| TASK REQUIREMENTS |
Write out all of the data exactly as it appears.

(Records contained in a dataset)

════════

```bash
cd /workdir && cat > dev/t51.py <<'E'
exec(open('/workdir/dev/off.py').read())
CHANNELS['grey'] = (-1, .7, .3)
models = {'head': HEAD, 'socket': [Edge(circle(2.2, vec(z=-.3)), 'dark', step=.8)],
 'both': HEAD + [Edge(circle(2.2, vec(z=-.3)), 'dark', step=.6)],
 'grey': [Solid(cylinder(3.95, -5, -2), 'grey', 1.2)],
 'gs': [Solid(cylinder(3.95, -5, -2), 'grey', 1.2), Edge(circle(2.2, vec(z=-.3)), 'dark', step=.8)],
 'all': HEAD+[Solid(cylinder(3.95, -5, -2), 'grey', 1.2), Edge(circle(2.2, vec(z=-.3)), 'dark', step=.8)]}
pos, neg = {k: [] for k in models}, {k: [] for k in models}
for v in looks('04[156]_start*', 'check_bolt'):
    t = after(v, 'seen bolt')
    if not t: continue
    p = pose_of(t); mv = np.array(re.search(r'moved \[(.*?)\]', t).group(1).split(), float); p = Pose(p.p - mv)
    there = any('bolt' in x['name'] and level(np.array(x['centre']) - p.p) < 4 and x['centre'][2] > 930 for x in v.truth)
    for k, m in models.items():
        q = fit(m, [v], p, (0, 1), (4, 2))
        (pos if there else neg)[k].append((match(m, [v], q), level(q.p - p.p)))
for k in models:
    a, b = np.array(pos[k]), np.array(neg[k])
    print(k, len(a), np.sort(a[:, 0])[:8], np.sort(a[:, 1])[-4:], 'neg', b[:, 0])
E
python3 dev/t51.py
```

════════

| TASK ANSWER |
```bash
cd /workdir && cat > dev/t51.py <<'E'
exec(open('/workdir/dev/off.py').read())
CHANNELS['grey'] = (-1, .7, .3)
models = {'head': HEAD, 'socket': [Edge(circle(2.2, vec(z=-.3)), 'dark', step=.8)],
 'both': HEAD + [Edge(circle(2.2, vec(z=-.3)), 'dark', step=.6)],
 'grey': [Solid(cylinder(3.95, -5, -2), 'grey', 1.2)],
 'gs': [Solid(cylinder(3.95, -5, -2), 'grey', 1.2), Edge(circle(2.2, vec(z=-.3)), 'dark', step=.8)],
 'all': HEAD+[Solid(cylinder(3.95, -5, -2), 'grey', 1.2), Edge(circle(2.2, vec(z=-.3)), 'dark', step=.8)]}
pos, neg = {k: [] for k in models}, {k: [] for k in models}
for v in looks('04[156]_start*', 'check_bolt'):
    t = after(v, 'seen bolt')
    if not t: continue
    p = pose_of(t); mv = np.array(re.search(r'moved \[(.*?)\]', t).group(1).split(), float); p = Pose(p.p - mv)
    there = any('bolt' in x['name'] and level(np.array(x['centre']) - p.p) < 4 and x['centre'][2] > 930 for x in v.truth)
    for k, m in models.items():
        q = fit(m, [v], p, (0, 1), (4, 2))
        (pos if there else neg)[k].append((match(m, [v], q), level(q.p - p.p)))
for k in models:
    a, b = np.array(pos[k]), np.array(neg[k])
    print(k, len(a), np.sort(a[:, 0])[:8], np.sort(a[:, 1])[-4:], 'neg', b[:, 0])
E
python3 dev/t51.py
```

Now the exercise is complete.